Künstlerische Überspitzungen der Realität, die dabei viel von der Funktionsweise unserer Gesellschaft sichtbar machen, findet man auch in anderen Kunstformen. Ich verweise da gern auf HipHop, gerade weil der so einen schlechten Ruf hat. Ich glaube, dass HipHop für viele Menschen als ein Ermächtigungsraum funktioniert. Das meine ich nicht in einem politisch-moralischen Sinne, auch HipHop ist kein Policy Paper. Sondern er ist eine Art der Gegenerzählung. Womit im HipHop ja ganz zentral gespielt wird, sind die Angststrukturen der Dominanzkultur, etwa: Ihr habt Angst vor dem migrantischen Mann?
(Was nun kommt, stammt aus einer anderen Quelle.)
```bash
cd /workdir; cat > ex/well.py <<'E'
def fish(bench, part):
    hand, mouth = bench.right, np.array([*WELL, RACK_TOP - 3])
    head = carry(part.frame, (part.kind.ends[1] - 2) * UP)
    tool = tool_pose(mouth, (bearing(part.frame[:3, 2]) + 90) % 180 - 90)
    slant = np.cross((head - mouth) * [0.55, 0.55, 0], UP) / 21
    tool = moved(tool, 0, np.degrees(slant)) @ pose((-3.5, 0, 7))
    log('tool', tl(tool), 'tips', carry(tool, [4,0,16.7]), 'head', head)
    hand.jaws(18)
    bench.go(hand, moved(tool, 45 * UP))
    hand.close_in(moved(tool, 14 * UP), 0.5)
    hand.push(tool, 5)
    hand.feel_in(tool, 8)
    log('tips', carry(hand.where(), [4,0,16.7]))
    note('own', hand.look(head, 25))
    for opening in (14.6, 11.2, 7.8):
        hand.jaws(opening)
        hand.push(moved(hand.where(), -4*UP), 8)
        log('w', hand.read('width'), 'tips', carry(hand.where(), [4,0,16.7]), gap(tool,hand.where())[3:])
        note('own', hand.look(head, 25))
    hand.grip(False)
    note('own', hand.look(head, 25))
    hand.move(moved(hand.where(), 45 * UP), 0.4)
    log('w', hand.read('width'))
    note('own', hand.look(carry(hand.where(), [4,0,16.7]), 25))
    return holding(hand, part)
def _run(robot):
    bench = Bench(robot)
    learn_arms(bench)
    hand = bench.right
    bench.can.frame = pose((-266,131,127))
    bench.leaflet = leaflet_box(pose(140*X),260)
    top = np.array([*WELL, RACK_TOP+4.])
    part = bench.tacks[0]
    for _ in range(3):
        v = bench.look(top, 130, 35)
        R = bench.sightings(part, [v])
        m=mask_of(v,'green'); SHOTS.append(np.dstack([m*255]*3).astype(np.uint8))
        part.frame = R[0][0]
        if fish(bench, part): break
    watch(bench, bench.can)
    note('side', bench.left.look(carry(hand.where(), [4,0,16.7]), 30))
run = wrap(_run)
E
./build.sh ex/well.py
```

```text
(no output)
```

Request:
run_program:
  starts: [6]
Zurecht! Denn wir sind wirklich gefährlich. Das ist doch eine bewusst gewählte Strategie der Überzeichnung und der Aneignung, in der etwas Ermächtigendes mitklingt. Und das funktioniert als Stilmittel auch aus einer jüdischen Perspektive. Ihr habt Angst vor der Weltverschwörung der Weisen von Zion? Ja zurecht, denn wir kontrollieren den Laden. Und wenn wir wollen, dann ist hier morgen Revolution.

Max Czollek wurde 1987 in Berlin geboren, wo er bis heute lebt. Bis 2006 besuchte er die Jüdische (Ober-)Schule Berlin, danach studierte er Politikwissenschaft an der FU Berlin.